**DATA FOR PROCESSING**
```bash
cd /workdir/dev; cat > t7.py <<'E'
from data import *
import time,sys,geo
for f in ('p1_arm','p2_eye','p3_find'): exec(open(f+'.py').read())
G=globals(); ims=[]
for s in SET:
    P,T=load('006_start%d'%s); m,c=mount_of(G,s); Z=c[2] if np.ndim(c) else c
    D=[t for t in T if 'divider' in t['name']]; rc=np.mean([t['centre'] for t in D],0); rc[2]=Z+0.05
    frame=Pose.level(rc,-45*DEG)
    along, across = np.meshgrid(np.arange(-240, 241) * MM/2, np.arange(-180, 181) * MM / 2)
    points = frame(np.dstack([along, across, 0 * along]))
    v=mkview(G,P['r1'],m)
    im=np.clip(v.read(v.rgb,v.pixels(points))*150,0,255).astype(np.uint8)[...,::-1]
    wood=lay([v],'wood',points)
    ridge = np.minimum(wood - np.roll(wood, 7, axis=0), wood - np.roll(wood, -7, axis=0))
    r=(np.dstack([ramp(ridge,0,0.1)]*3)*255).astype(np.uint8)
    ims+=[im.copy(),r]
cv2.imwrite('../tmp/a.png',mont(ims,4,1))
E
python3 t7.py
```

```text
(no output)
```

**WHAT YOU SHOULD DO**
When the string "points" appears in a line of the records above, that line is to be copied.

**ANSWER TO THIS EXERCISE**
    points = frame(np.dstack([along, across, 0 * along]))
    im=np.clip(v.read(v.rgb,v.pixels(points))*150,0,255).astype(np.uint8)[...,::-1]
    wood=lay([v],'wood',points)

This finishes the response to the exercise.